Uma operação de grande impacto da Polícia Judiciária abanou o concelho de Valença e lançou o alerta nacional sobre os perigos da pirataria audiovisual. Na passada quinta-feira, o Departamento de Investigação Criminal de Braga desferiu um duro golpe contra uma alegada rede de exploração ilegal de canais televisivos, culminando na detenção de dois indivíduos e na constituição como arguidas de duas pessoas coletivas.

 

No centro da investigação estão crimes graves e altamente tecnológicos: acesso ilegítimo a sistemas informáticos, falsidade informática, burla informática e nas comunicações, bem como a produção e comercialização de dispositivos ilícitos usados para difundir conteúdos televisivos protegidos por direitos exclusivos — nomeadamente através de serviços de IPTV ilegal.

 
 

Durante a operação, batizada de forma sugestiva como “Sinal Aberto”, a PJ executou três mandados de busca, dois em residências particulares e um num estabelecimento comercial.
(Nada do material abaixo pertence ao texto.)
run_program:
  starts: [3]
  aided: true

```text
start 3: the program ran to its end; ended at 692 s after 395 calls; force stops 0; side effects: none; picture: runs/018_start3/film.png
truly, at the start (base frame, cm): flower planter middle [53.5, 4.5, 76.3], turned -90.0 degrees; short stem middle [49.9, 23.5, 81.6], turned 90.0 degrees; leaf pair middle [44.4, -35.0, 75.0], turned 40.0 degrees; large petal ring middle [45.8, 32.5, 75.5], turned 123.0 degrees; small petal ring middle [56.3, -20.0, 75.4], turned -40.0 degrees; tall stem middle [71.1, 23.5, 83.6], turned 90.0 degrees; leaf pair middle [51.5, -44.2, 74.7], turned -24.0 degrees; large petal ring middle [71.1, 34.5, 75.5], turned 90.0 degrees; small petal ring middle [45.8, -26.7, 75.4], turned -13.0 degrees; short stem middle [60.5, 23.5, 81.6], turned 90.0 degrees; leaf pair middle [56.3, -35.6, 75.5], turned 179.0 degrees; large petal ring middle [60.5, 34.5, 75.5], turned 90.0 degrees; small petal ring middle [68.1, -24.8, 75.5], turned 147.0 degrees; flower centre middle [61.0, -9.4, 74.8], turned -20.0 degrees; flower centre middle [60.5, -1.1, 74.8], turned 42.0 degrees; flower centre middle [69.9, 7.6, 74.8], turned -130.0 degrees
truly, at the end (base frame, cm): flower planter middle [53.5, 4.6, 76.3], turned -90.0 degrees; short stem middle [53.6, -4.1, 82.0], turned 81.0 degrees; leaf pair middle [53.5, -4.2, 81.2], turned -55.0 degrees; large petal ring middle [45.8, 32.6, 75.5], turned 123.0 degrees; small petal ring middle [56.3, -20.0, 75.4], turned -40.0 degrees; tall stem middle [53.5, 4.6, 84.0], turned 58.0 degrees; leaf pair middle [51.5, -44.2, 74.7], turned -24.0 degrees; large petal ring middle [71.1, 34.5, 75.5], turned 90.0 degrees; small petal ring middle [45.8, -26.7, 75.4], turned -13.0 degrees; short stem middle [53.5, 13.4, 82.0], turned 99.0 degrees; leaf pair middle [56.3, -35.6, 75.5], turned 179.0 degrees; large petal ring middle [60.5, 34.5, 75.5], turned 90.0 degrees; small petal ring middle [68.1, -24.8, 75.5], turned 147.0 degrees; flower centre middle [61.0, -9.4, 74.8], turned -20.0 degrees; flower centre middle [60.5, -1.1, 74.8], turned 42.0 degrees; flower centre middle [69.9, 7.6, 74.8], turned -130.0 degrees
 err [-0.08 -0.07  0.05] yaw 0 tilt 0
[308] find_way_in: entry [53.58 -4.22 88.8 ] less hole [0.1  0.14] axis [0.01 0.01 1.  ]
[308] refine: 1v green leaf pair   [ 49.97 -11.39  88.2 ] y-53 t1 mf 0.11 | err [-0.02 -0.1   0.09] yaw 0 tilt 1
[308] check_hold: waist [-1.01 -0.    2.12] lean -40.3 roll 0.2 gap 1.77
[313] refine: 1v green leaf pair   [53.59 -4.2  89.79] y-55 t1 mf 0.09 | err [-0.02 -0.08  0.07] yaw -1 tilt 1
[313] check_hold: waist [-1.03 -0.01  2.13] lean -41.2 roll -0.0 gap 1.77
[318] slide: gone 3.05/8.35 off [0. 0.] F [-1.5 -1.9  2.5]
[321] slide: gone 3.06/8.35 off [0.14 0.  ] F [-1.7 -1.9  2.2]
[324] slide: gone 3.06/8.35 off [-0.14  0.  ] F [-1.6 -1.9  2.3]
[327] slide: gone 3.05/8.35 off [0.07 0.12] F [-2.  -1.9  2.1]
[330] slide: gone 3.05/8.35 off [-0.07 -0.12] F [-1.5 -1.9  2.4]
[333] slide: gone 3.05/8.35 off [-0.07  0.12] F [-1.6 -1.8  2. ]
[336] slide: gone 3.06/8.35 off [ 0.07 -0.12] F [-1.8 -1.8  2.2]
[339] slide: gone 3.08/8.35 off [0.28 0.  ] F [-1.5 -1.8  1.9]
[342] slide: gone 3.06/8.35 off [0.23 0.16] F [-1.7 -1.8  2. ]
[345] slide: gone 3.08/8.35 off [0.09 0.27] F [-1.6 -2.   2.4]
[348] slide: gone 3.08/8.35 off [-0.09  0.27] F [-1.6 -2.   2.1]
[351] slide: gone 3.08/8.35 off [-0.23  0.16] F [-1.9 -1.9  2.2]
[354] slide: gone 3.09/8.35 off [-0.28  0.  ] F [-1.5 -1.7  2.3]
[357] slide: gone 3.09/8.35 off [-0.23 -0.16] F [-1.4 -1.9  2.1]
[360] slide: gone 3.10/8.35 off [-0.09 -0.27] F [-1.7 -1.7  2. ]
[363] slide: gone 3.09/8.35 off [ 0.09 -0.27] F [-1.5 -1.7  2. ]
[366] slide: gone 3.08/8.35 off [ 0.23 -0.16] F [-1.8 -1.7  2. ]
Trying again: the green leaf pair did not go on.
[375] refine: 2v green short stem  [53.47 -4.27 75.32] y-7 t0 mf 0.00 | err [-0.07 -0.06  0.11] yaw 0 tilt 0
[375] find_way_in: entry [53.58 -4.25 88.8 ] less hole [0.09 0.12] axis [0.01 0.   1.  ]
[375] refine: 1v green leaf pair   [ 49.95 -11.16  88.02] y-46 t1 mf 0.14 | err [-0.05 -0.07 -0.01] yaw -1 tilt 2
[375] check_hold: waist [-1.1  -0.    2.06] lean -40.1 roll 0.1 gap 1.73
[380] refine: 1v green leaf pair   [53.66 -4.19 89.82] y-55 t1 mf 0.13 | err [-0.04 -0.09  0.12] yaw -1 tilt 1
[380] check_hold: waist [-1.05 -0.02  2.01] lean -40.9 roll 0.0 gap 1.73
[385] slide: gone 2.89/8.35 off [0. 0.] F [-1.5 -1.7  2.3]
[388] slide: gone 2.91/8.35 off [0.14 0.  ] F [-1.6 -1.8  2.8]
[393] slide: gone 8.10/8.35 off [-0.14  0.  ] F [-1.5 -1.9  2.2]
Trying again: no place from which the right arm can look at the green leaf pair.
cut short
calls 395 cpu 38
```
O resultado foi revelador: diversos equipamentos informáticos apreendidos, alguns preparados para potenciar a distribuição massiva de conteúdos pirata, e mais de 100 mil euros em dinheiro vivo, um valor que levanta fortes suspeitas sobre a dimensão do negócio clandestino.

A ação contou com o apoio de especialistas de Polícia Científica, que procederam à análise minuciosa de material informático e documentação considerada crucial para o desenrolar do inquérito, sob a direção do Ministério Público de Valença. As autoridades admitem que a investigação está longe de terminada e apontam já para a existência de centenas de beneficiários desta atividade ilegal.

 
 

Apesar da gravidade dos factos, os dois detidos acabaram por ser restituídos à liberdade por decisão do Ministério Público, enquanto a investigação prossegue.

A Polícia Judiciária deixa, no entanto, um aviso claro e contundente: a pirataria audiovisual não é um “crime sem vítimas”. Para além de causar prejuízos significativos à economia e aos legítimos detentores de direitos de autor, expõe também os utilizadores a riscos sérios, como o roubo e a partilha indevida de dados pessoais, comprometendo a segurança digital e podendo resultar em responsabilidade penal e cível.

 

O “sinal” está lançado — e as autoridades garantem que não ficará aberto por muito mais tempo.